World Health Day: Antiseptic soaps, hygiene and healthy living in Nigeria

Grace is jolted from her much-desired sleep by the cry of her four-year-old son. She dashes to where he had been laid to sleep after spending the entire night visiting the toilet, stooling.

James, Daniel’s father, returns from work tired, head banging from needless honking by impatient drivers rushing home after the day’s work. He meets his wife wiping sweat from his little son’s face and was informed that the boy hadn’t stopped stooling since he ate bread in the morning.

Daniel’s discomfort doesn’t end within the rough walls of their rented house’s public toilet, he has been feeling severe pain from abdominal cramps too.

“What have you given him?” James asks, and his question is met with his wife’s response of “I don’t know, I have given him palm oil and paracetamol.”

It is 11:17 pm. The worried parents agree to call a family nurse first thing in the morning.

By morning, Daniel’s condition has worsened. There is now a trace of blood in his watery stool. The jittery parents call the Nurse. “Ha, it must be diarrhea,” Nurse Yinka screams. “You have to get him to the hospital now!”

The importance of good health can’t be overstated, particularly considering the below par healthcare system being run by the Nigerian government. And courtesy of unhygienic environments in many areas across the country, hundreds of millions of Nigerians continue to find themselves at the mercy of communicable, life-threatening diseases.

Despite being very aware of the government’s shortcomings in providing standard healthcare system, many Nigerians go about daily without paying attention to some of the things that could keep them and their families out of the four walls of the hospital.

Many others ignorantly engage in unhygienic activities that put others at risk, such as open defecation.
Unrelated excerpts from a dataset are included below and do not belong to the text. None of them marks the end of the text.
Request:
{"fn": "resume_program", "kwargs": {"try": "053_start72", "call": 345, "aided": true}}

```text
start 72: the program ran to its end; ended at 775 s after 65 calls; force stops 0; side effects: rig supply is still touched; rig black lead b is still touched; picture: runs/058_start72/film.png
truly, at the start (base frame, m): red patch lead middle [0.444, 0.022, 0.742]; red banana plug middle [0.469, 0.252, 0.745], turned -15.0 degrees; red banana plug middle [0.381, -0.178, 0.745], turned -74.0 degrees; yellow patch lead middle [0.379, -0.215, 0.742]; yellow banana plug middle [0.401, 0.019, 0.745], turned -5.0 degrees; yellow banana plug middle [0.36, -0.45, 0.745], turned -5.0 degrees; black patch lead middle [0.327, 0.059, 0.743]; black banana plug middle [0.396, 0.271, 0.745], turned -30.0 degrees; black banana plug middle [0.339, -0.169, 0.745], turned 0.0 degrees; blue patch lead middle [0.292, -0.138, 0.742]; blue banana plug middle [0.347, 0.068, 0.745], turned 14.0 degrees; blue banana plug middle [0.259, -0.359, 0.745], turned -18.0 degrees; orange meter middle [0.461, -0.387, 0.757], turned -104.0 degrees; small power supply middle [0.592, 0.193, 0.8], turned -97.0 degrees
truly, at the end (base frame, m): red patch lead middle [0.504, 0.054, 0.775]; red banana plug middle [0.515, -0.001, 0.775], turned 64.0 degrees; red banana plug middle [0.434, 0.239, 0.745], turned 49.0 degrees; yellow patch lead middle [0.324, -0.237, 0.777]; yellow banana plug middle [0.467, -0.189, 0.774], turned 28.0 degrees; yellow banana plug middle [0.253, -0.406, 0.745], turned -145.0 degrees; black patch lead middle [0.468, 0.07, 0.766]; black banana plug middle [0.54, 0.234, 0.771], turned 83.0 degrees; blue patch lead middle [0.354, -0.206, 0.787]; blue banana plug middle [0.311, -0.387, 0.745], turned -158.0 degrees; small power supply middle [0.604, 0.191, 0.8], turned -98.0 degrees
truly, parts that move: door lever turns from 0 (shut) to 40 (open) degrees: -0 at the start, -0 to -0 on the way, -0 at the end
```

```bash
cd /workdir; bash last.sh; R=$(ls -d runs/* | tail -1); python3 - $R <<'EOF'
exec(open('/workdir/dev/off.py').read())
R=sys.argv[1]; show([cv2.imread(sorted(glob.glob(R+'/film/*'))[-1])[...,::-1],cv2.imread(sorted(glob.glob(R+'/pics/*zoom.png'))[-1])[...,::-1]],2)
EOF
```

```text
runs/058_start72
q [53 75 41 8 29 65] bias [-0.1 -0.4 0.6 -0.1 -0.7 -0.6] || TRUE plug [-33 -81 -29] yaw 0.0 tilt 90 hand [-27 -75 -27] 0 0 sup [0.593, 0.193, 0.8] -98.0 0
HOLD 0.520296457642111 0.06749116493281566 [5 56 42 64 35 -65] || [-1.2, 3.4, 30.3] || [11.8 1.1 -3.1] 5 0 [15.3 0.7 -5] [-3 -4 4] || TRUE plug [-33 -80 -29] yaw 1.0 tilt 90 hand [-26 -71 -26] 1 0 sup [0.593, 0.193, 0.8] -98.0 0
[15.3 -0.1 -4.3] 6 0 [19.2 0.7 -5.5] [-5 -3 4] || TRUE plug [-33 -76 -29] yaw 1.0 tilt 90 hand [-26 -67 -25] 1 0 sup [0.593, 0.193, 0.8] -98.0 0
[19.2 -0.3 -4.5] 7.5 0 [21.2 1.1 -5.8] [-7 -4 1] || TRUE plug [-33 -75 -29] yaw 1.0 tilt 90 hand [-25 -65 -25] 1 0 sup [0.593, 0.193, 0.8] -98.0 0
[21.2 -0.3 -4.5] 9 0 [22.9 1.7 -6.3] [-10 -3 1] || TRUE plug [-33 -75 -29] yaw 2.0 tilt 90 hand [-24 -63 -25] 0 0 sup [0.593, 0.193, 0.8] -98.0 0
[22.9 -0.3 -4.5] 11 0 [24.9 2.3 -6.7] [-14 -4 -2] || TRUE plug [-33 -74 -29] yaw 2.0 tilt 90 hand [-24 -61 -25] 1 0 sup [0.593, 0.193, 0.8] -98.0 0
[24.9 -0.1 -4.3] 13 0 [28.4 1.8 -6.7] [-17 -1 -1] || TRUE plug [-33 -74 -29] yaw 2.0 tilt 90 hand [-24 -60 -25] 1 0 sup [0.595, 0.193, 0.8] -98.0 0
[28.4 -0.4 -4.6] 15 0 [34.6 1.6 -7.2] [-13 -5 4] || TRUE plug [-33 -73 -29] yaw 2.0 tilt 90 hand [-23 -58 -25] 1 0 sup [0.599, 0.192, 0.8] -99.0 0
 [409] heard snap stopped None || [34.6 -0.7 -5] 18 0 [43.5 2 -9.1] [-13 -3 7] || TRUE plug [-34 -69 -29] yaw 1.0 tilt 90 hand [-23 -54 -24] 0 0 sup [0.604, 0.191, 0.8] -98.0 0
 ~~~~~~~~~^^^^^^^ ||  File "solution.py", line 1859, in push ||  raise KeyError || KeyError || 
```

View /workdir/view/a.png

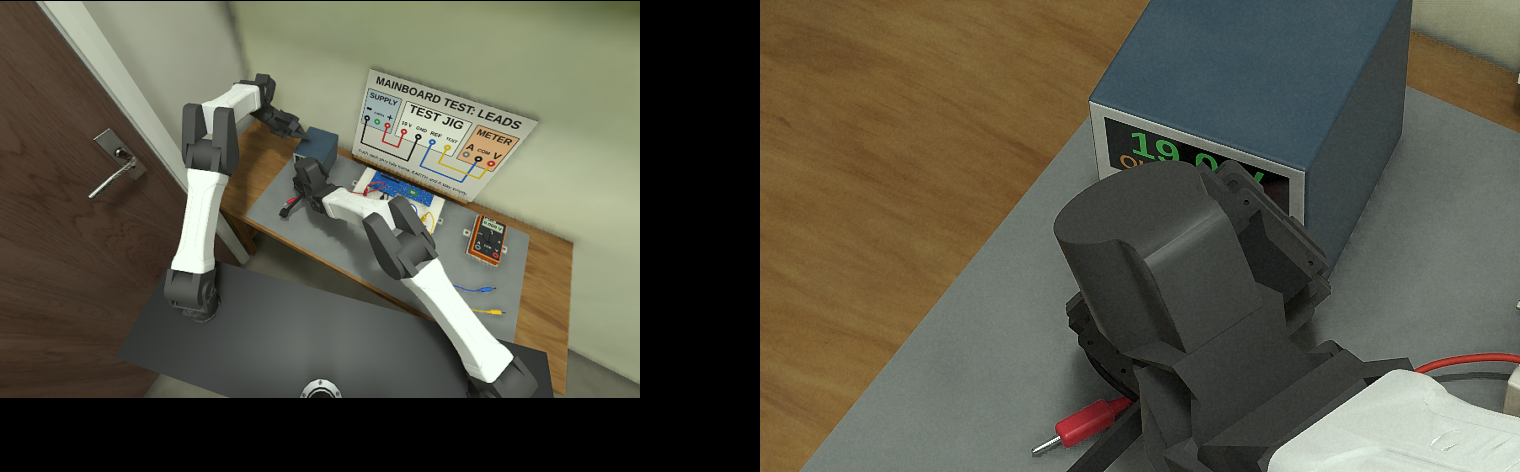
Those persons also refuse to properly clean up after doing their business. Worse still, they then go about touching, shaking and giving others food items with their unwashed hands.

In Nigeria the prevalence rate of diarrhea is 18.8%, accounting for an estimated 150,000 deaths yearly amongst children under five due to poor hygienic and sanitary practices, UNICEF report stated.

But simple hygienic habits, such as hand washing with soap, are enough to reduce the risk of being infected by bacterial diseases. In fact, proper hand washing with soap combined with the use of clean drinking water is estimated to reduce diarrheal diseases by up to 48 percent.

Thorough hand washing with antiseptic soaps while carrying out domestic chores around the house, before dishing food, after visiting the toilet, after returning home from work or after coming in contact with a sick person, are effective ways to prevent getting infected.

It is high time Nigerians pay attention to their health by imbibing the culture of hygienic practices during their everyday activities.

Taefeek Bankole,

Abuja.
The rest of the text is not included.